Now U.S. Sen. Tammy Baldwin, D-Madison, is spearheading a group of legislators asking the federal government to rescind the ban. Baldwin argues that the ban “fosters an atmosphere that promotes discrimination.” This might be true. But if the underlying merits of the ban were sound, this would hardly be enough to warrant a change. However, there is a strong and widely — though not universally — accepted argument for a change. Some key points:

• Screening processes applied to all donated blood have made huge advances since the 1980s. All donations are screened and rescreened, an exacting process that takes days. As a result, it is objectively much harder for infected blood to make it to blood banks.

• We now know beyond a shadow of a doubt that HIV is not a “gay disease.” Its most alarming growth in recent years has been among minority populations. It is not reasonable today to treat the disease as confined to gay men.

• The policy change has the backing of scientific authorities and large institutions. The American Medical Society, the nation’s largest organization of physicians, opposes the ban. So does the American Red Cross, America’s Blood Centers and more. (The National Hemophilia Foundation continues to support the ban.)

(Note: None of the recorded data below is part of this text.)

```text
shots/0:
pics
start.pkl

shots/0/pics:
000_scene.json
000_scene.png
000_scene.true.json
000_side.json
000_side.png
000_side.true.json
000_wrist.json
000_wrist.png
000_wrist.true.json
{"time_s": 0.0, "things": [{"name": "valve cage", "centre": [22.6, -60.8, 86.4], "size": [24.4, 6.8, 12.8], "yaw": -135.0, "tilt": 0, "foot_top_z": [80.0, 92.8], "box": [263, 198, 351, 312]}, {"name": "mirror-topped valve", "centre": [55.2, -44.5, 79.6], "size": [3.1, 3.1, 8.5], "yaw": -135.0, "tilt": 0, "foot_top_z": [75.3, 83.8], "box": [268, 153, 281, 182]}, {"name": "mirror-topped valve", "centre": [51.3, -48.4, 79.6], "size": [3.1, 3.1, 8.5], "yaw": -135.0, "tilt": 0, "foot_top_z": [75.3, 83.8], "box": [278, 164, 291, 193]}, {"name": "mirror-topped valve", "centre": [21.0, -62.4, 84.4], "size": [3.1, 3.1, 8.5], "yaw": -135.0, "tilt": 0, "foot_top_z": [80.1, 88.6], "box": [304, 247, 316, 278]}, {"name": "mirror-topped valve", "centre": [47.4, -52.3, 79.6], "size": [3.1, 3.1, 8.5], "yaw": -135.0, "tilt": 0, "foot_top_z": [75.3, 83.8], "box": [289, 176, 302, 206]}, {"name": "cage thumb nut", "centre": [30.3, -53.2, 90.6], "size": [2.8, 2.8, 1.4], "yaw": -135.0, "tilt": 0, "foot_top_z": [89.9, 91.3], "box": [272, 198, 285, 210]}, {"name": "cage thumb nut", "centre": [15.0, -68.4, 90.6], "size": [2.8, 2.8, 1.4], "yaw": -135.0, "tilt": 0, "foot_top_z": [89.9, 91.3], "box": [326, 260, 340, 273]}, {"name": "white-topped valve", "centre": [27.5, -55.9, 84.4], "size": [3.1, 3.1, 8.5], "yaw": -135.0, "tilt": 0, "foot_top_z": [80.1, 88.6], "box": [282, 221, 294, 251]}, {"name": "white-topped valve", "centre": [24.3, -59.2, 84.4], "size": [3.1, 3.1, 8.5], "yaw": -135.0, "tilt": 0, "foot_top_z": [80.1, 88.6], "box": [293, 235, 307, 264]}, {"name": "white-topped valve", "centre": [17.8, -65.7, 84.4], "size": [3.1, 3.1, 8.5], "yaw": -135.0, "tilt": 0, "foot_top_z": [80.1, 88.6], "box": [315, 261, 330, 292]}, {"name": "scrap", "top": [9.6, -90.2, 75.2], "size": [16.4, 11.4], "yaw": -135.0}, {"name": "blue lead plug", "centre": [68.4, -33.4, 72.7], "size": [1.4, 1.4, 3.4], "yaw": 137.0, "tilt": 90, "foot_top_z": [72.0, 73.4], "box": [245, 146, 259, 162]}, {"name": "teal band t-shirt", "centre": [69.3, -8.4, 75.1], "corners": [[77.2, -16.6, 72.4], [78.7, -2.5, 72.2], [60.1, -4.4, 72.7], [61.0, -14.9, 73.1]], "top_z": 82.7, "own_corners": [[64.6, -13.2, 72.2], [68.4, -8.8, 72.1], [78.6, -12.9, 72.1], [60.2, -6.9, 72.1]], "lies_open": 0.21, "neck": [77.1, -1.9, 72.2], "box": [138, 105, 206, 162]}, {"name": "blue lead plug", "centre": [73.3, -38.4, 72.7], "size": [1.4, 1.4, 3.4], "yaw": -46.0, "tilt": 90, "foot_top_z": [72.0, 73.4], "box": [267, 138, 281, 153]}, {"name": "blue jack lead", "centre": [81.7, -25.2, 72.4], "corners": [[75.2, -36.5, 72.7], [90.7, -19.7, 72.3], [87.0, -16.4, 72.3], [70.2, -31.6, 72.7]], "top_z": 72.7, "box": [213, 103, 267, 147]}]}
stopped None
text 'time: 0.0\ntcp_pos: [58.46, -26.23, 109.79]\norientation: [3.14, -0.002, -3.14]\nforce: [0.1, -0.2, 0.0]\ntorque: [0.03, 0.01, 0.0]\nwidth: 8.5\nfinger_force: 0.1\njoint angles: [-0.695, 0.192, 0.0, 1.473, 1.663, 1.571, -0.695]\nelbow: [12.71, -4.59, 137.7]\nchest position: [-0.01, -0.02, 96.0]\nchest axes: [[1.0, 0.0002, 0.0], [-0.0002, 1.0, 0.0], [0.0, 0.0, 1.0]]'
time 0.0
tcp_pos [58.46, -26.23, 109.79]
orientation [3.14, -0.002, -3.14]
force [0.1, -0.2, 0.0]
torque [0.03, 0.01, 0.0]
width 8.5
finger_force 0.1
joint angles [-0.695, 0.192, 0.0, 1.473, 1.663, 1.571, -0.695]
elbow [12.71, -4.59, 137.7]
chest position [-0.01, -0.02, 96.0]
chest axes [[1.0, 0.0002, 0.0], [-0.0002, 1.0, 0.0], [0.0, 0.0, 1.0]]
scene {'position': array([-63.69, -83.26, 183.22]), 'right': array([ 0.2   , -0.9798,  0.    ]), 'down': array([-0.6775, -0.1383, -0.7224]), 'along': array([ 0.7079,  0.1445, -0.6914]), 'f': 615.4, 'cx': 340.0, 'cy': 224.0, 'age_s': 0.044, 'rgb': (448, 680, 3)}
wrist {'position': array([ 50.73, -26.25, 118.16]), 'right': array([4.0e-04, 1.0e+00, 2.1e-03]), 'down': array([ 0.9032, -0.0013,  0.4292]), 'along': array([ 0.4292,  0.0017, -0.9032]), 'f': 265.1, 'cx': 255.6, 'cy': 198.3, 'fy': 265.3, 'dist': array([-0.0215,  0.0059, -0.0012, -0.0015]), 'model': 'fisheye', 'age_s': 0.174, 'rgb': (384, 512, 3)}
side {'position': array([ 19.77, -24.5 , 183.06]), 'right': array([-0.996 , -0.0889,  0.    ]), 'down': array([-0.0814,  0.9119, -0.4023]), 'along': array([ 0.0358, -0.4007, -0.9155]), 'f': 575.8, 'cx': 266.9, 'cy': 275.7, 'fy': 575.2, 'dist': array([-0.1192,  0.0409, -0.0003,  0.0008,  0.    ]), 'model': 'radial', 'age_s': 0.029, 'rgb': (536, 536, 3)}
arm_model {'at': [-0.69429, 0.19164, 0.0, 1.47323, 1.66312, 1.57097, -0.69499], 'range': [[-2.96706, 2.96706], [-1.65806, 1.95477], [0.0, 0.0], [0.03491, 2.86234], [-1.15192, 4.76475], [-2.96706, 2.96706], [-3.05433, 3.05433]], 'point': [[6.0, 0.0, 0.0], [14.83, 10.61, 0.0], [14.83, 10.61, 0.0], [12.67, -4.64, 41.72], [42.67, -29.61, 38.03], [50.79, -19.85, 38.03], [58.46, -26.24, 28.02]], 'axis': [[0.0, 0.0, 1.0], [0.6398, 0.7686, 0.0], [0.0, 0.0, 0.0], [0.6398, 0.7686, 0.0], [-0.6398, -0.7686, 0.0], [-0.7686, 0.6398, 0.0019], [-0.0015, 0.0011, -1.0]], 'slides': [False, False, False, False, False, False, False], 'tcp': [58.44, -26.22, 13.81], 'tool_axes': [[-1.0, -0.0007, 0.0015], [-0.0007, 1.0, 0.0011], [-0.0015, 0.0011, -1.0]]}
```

The FDA has been reviewing the policy for more than a year. It is reasonable for Baldwin and other advocates to put pressure on that organization, to see to it that it is not a never-ending review. Let’s have a discussion that brings scientific experts, blood bank professionals and other stakeholders such as the National Hemophilia Foundation together to reach a conclusion.

Certainly, under any policy change, groups that are at higher risk of HIV infection would be subject to heightened screening processes. That’s already the case today, and it’s rational.

If there is a compelling reason to keep the ban in place, the FDA should explain it in clear, accessible terms. But this is a discussion that should happen. We need a strong, safe blood supply — and without strong, clear justification, we don’t need blanket policies that exclude potential donors.